+58
I am a parent myself, but would never want to date/marry someone with kids, amirite?
by Anonymous6 days ago
I genuinely dislike the term bonus child. Why is that a thing?
by Fine_Score_98546 days ago
I personally think it sounds more inclusive than step child, I do not refer to my own kids that way in real life lol but I think it's a cute alternative!
by Anonymous6 days ago
It is not.
by Anonymous6 days ago
I'm curious why? Genuinely, not sarcastically. Tell me what is wrong with it? maybe it's been used in an insulting way before that I'm unaware of, any time I've personally heard or seen it used it wasn't in any weird way or anything I viewed as offensive to either that child or any parents. so maybe I'm ignorant to why people are pressed about the term.
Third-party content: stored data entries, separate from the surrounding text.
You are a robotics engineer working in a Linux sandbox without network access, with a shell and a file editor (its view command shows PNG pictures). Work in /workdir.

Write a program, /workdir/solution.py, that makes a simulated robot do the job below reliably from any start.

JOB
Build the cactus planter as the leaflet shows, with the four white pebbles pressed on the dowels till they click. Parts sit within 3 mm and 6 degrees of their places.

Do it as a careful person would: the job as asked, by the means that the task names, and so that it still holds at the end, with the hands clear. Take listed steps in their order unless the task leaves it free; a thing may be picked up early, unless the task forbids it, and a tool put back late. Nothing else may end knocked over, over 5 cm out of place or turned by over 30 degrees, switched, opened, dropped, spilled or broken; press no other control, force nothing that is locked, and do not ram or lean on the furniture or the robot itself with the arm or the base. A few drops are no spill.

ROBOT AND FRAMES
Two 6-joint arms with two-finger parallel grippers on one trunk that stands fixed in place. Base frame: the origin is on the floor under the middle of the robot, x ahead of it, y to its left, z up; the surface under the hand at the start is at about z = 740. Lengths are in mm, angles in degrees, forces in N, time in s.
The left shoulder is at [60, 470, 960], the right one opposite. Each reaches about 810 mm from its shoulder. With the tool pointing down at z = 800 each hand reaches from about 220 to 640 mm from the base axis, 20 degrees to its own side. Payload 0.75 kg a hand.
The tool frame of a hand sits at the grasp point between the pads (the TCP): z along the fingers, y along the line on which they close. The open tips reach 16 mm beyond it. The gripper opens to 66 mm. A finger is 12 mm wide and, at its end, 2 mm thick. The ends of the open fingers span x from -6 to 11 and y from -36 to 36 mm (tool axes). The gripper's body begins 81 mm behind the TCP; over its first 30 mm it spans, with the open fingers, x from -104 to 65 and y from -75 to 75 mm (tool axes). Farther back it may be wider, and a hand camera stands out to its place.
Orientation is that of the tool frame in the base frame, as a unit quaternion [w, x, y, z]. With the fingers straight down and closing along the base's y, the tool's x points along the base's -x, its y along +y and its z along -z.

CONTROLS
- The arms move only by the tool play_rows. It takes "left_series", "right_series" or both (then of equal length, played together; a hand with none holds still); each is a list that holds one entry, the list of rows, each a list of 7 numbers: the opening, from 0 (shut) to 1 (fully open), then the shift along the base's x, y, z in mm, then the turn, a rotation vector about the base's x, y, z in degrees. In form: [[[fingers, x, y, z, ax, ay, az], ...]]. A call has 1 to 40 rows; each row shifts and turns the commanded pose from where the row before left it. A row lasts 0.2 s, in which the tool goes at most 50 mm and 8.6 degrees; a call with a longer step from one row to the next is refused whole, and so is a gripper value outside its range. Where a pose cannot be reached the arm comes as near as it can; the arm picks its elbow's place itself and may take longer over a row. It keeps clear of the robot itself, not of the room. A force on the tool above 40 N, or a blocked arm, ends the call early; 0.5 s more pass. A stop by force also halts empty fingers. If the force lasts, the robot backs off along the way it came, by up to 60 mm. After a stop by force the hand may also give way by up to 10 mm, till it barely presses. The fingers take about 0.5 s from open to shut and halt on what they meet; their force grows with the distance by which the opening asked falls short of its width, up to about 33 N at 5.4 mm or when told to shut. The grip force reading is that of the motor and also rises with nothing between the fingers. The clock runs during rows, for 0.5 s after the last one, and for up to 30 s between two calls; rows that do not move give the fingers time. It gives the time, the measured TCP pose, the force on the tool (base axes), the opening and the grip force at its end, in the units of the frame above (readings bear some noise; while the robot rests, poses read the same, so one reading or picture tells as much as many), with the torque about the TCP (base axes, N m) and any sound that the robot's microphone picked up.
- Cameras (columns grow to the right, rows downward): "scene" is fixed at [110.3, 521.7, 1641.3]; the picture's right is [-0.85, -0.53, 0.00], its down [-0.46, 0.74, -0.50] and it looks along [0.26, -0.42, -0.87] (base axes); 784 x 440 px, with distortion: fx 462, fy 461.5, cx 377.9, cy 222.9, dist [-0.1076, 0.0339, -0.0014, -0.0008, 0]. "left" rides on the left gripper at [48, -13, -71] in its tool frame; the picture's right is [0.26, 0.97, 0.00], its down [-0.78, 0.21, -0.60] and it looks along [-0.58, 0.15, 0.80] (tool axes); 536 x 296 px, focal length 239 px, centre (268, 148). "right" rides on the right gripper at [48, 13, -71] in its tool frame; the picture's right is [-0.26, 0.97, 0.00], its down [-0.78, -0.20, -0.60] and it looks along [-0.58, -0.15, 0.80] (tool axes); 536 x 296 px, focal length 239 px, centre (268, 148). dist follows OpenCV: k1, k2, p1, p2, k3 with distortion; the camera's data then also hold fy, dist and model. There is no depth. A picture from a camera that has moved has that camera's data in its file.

Or is it just an ick term that someone dosent like hearing (understandable if so, I cannot stand the word preggers or prego when talking about pregnancy, but others think it's the cutest thing ever to say lol)
by Anonymous6 days ago
Because they are a "bonus child" only from your perspective. In reality, they are someone else's actual child. Calling them a bonus child acknowledges only your perspective of them, which is as a child who does not belong to you. It's isn't inclusive. The word "bonus" connotes something that is extra. Calling them a step-child at least acknowledges the formal relationship between you and the child. If my step-father called me a "bonus child," I would be unable to unhear the various ways that term underlines that I am not his actual child.
by Anonymous6 days ago
The word "bonus" connotes something that is extra. ^ "bonus" tends to be something you could live without, but is just nice to have. It feels a bit like saying, "yeah, I love you, but you were just an add-on later."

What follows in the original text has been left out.